Protestors in London hoist a coffin full of money through the
streets, not so subtly suggesting “death to the moneyed class.”
Indeed back in 2014, the Million Mask March conducted in 481
cities was acclaimed as the largest ever protest against capitalism. Anonymous,
the central organizer of the Million Mask March is closely identified with
Occupy protests, Wikileaks, and the Arab Spring.
Purportedly, Anonymous is a loose and leaderless movement that
makes a virtue out of dissent. Curiously, a leader is not required for
increasingly large street protests. People just show up.
Setting new records in 2015, protestors hit the streets in over
670 cities, a brisk 40% increase in only twelve months, but without any of the
fanfare reserved for publication by establishment media, which is likely a
major misjudgment, likely a big mistake by not forewarning the capital class of
imminent danger, as a result of blowback from brutal neoliberalism.
The uprisings bring questions to mind. Why are so many people
inspired to hit the streets, an uncomfortable endeavor indeed, risking life and
limb with each step into quasi-war-zone streets filled with angry strangers?
Why do it?
By all appearances, frustration is the primary motivation,
similar to what happened in late 18th century France when ordinary folks took
up sticks, stones, pitchforks, and eventually guillotines to behead any and all
wearing fine garments. Not only a king and a queen but snooty, pompous
aristocrats and men of cloth and entire families lost heads, 16,594 guillotined
in one of the world’s most powerful prototypes of anti-establishmentarianism.

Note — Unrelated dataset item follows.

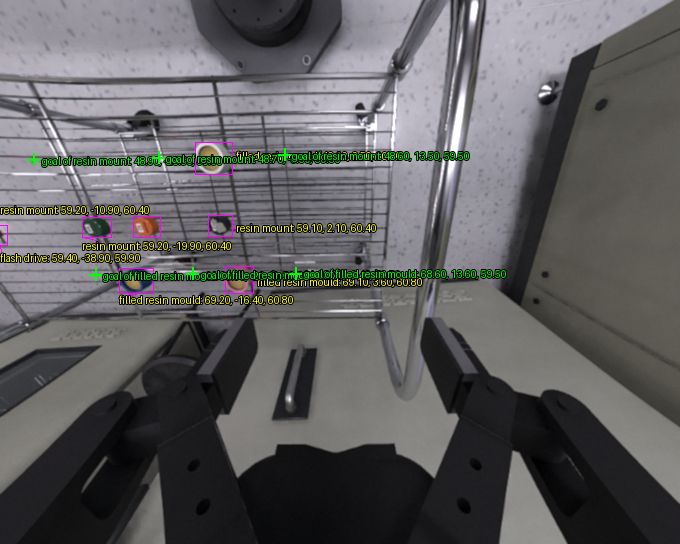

Yesteryear’s Versailles is today’s gated community, similarly
rich in splendorous golden touches of design with refined comfy features at
odds with all but each other, whilst casually ignorant of compassion, other
than “trophy donations,” for those in distress. Gates keep them out.
Meanwhile, the streets, sans restraining gates, become the stage
upon which public seething comes to life, as a cascade of smoldering anger and
deep frustration flash danger signals to the select few beneficiaries of
neoliberalism, but nobody is watching or listening or caring, yet.